How do employers view graduate students coming into the job market? Are they coming with the skills and knowledge employers want?

A:

During interviews, employers indicated that they believed that some skills important for job success are missing for some graduates. Employers also said that more graduate students need to be taught to innovate and think like entrepreneurs. In particular, employers would like to see skills further developed in the areas of communication (both oral and written), business acumen, teamwork, and problem-solving. They also would like graduate schools to take a more multidisciplinary focus — that is, to teach students how to apply their expertise to solve problems in a broad range of areas.

Q:

Do we need a special focus on encouraging minority students to pursue graduate education?

A:

Despite an average annual increase of about 3% in overall graduate enrollment and a 4% increase for all minority groups over the most recent decade, most students receiving a bachelor's degree do not continue with their education.
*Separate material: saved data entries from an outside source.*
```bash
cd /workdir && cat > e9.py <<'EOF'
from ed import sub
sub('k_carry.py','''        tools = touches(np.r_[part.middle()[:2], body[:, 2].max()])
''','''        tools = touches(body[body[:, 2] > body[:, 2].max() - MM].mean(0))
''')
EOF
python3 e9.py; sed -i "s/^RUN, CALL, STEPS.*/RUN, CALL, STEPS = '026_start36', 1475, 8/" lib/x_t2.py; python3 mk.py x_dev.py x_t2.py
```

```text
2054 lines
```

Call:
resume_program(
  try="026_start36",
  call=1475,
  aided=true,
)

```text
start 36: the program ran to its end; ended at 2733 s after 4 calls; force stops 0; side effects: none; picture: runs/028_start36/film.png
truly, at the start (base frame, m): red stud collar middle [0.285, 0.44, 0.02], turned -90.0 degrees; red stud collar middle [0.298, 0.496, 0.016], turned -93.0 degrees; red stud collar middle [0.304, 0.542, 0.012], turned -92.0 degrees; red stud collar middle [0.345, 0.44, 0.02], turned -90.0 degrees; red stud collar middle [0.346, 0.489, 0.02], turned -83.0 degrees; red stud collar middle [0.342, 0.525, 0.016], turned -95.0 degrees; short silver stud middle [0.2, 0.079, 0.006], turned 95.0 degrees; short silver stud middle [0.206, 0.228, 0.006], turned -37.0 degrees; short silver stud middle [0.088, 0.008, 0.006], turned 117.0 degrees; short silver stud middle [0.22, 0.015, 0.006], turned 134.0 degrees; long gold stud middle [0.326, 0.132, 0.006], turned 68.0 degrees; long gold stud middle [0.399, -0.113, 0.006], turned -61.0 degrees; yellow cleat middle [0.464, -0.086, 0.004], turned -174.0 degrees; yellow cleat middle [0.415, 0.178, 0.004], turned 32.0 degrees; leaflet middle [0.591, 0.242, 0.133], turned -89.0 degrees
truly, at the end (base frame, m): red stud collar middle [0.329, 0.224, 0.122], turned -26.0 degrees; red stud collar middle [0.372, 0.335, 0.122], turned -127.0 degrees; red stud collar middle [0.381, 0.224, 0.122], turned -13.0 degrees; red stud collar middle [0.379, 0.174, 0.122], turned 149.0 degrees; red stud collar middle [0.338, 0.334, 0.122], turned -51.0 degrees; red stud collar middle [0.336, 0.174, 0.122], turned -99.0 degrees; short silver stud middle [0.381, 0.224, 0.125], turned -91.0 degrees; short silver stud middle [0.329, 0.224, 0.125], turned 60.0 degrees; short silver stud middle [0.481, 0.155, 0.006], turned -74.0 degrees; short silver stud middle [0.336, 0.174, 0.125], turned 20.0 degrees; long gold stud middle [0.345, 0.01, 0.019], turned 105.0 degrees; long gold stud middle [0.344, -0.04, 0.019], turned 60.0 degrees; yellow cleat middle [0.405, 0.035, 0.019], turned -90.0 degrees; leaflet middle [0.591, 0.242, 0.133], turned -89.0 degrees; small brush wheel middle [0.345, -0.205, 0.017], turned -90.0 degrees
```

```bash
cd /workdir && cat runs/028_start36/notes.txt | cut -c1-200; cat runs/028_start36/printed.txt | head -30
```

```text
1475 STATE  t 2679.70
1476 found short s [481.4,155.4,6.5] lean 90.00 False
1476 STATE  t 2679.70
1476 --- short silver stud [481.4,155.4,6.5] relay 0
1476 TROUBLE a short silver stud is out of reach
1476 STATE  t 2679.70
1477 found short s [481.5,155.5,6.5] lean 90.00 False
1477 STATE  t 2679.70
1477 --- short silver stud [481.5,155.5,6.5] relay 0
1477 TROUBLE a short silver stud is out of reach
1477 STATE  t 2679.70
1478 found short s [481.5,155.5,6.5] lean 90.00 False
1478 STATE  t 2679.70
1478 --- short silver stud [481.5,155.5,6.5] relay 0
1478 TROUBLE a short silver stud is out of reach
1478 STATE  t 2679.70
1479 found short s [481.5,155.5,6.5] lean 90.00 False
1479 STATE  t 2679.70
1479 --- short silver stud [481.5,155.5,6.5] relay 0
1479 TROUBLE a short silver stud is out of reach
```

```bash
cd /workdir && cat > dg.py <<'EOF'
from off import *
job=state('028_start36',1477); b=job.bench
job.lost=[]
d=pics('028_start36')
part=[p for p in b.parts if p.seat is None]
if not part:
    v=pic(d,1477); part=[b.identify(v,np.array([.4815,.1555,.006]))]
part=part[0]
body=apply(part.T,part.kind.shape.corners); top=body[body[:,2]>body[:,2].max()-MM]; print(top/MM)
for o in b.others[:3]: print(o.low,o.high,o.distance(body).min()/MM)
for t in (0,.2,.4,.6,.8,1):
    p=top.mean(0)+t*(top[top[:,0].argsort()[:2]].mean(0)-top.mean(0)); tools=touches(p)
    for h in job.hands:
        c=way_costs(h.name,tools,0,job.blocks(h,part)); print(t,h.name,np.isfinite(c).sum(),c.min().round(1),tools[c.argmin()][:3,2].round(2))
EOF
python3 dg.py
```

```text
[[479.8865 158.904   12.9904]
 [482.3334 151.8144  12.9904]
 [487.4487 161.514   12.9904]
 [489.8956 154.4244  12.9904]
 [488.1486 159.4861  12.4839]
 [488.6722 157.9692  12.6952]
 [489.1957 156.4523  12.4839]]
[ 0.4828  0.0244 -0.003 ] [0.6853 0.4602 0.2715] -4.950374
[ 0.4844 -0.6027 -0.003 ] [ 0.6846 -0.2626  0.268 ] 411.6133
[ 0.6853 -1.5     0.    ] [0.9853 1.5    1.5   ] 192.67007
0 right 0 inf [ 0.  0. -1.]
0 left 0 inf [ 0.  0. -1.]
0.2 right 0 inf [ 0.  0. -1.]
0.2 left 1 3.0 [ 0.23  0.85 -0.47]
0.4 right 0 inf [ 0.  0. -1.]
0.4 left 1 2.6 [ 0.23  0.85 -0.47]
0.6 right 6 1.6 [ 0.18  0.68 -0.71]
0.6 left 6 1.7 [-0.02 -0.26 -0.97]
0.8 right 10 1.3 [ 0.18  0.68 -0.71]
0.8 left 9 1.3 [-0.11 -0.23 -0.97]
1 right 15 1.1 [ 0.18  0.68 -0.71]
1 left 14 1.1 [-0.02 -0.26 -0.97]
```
In particular, the representation of minority students in graduate education is still low. Some initiatives, such as the Ronald E. McNair Postbaccalaureate Achievement Program, exist at the federal level to increase access to graduate education but other initiatives are needed.

Q:

What is the economic advantage of a graduate degree?

A:

According to ETS President and CEO Kurt M. Landgraf, "Earning premiums continue to be associated with advanced education levels. A recent study showed that across the 15 fields examined, individuals with a graduate degree earned an average of 38.3% more than those with a bachelor's degree in the same field. In addition, the overall unemployment rate for individuals who hold graduate degrees traditionally has been lower than for those who hold an undergraduate degree. So, with such tangible economic benefits, why aren't more students pursuing graduate school? Cost and family obligations are obvious reasons, but this report shows another major factor may be a lack of understanding of career options."